Being paralyzed from the waist down is no impediment to the girl from Pennsylvania, who suffered the debilitating injury in a crash that saw her spend Thanksgiving of 2022 at the hospital.
She can spin around—just like she did in ballet, jazz, and funk dance classes before her injury. She can lean all the way back and touch the ground in this flexible “dancing wheelchair.”
Speaking with CBS News 3 Philadelphia, Kaiser said it’s cool to be different.
“It’s cool to be different from other people and more unique in different ways. It’s an amazing chair that’s different from others, because you can be more free in it and you can express a lot more in it.”

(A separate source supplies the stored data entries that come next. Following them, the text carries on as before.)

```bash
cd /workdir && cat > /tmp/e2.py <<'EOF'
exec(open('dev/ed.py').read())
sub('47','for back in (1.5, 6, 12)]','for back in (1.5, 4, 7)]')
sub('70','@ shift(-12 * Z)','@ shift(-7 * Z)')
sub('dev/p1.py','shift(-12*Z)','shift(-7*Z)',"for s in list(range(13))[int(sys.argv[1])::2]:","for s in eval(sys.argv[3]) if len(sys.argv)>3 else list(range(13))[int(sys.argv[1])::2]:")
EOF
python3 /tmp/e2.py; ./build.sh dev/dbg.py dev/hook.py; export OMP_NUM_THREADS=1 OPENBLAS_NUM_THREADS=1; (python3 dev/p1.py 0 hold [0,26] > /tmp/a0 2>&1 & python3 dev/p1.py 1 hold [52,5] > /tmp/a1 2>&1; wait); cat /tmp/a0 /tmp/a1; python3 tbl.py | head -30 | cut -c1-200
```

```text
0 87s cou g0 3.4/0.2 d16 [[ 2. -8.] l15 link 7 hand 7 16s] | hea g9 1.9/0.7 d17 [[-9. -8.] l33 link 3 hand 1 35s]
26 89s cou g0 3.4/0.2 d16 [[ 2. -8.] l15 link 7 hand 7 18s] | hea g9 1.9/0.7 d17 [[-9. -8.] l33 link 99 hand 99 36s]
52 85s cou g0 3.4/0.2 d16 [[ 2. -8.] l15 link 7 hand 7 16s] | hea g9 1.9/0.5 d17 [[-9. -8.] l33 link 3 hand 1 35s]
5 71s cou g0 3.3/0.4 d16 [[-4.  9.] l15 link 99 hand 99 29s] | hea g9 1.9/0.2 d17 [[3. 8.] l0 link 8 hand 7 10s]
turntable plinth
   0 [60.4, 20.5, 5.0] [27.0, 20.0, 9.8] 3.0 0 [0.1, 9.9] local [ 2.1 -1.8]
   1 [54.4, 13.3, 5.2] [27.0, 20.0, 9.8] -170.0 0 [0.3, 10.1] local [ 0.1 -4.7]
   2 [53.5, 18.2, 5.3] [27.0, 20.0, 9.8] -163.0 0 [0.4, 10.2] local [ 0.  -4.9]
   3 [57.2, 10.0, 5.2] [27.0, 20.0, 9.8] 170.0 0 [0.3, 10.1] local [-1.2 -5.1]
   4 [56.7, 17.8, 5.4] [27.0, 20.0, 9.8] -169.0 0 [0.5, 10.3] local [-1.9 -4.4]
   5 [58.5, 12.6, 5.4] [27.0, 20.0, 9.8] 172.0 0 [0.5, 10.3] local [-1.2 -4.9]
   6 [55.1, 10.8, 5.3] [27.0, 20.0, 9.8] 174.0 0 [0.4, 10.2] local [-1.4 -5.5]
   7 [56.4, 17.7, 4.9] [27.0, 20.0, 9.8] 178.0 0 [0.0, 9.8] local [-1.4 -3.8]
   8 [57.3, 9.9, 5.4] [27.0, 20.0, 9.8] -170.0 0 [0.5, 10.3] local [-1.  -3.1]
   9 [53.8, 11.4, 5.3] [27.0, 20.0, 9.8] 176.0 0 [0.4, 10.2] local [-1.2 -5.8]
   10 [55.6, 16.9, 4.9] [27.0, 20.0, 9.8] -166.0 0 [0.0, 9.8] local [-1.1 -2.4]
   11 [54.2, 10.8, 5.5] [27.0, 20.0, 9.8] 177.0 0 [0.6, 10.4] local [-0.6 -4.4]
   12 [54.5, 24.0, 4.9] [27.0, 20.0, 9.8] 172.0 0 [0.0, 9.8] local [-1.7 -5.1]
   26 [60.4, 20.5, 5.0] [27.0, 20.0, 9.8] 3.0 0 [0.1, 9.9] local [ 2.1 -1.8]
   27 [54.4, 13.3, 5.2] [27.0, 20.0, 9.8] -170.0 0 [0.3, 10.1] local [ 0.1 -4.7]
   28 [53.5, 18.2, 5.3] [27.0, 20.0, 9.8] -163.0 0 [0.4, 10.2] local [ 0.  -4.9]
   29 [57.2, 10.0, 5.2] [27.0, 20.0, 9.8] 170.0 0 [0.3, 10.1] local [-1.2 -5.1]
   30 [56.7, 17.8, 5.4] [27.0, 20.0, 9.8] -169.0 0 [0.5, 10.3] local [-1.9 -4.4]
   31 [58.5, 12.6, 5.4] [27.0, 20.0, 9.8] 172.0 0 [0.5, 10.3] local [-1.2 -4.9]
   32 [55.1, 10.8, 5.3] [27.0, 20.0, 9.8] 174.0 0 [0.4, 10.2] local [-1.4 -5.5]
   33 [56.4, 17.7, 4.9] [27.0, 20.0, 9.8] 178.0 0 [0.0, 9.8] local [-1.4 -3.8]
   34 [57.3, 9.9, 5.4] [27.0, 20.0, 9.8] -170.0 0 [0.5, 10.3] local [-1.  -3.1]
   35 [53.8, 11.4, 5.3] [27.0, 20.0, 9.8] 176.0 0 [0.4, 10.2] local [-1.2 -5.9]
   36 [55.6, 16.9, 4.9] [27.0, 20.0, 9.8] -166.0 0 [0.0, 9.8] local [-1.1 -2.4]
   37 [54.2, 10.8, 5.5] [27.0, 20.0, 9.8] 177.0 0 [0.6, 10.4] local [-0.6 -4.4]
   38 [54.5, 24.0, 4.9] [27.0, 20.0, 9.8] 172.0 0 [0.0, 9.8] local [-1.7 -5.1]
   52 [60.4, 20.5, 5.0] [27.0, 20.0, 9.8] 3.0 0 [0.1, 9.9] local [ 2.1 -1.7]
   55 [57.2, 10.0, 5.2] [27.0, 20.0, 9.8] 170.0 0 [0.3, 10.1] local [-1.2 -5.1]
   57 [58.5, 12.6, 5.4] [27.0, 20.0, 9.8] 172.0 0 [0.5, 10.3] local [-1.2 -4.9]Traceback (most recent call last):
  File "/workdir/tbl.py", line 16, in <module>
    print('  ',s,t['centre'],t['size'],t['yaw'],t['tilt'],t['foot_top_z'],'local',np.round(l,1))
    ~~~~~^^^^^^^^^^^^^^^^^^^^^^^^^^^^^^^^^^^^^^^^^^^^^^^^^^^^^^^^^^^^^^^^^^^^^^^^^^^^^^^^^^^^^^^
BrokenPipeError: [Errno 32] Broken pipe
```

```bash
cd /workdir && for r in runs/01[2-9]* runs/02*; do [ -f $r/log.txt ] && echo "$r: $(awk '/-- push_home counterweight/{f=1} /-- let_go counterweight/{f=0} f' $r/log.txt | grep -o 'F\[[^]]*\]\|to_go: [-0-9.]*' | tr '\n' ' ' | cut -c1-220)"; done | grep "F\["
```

Following the car collision, Kaiser was treated at Shriners Children’s Hospital, where she still undergoes physical therapy for her trunk and arms. It takes a lot of puff to spin that chair around to the beat of the music, and physical therapist Maggie Reilly is helping her build up the strength for it.
“We wanted to bring her a chair that would allow her to dance and do what she loves,” Reilly said. “One thing that we strive most to do here at Shriners is letting children achieve their goals in whatever way that may be possible.”
Kaiser’s parents said that unlike 3 years ago, this Thanksgiving they had a lot to be thankful for.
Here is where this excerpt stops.